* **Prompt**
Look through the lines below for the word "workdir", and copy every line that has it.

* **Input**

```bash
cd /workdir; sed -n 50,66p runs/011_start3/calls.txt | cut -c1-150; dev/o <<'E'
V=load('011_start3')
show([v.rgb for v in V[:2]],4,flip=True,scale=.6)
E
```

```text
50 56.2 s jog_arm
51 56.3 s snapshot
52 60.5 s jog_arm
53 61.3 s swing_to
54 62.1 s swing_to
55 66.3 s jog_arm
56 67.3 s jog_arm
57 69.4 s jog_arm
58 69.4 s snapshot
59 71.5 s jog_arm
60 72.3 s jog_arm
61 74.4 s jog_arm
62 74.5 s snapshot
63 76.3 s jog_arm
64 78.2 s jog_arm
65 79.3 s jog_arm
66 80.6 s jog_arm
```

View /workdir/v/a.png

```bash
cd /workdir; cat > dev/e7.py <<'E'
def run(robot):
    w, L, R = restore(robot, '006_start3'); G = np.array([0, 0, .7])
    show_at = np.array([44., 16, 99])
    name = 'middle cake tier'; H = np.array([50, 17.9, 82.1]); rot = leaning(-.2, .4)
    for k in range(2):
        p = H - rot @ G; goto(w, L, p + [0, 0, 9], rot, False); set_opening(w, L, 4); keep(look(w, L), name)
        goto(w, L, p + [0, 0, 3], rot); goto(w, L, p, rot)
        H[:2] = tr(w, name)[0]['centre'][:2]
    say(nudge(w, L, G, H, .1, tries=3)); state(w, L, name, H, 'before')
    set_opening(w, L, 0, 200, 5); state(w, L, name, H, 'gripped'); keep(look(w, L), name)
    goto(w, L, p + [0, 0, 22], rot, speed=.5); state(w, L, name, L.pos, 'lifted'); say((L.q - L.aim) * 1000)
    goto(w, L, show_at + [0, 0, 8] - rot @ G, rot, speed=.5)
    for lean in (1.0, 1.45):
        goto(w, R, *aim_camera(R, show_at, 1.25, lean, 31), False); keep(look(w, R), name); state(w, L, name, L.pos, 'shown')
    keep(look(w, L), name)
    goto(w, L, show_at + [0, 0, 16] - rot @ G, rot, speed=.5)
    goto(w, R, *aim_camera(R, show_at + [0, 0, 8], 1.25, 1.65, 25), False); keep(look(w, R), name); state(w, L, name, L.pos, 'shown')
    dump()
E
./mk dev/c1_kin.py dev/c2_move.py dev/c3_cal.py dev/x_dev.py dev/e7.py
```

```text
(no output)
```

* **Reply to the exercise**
cd /workdir; sed -n 50,66p runs/011_start3/calls.txt | cut -c1-150; dev/o <<'E'
View /workdir/v/a.png
cd /workdir; cat > dev/e7.py <<'E'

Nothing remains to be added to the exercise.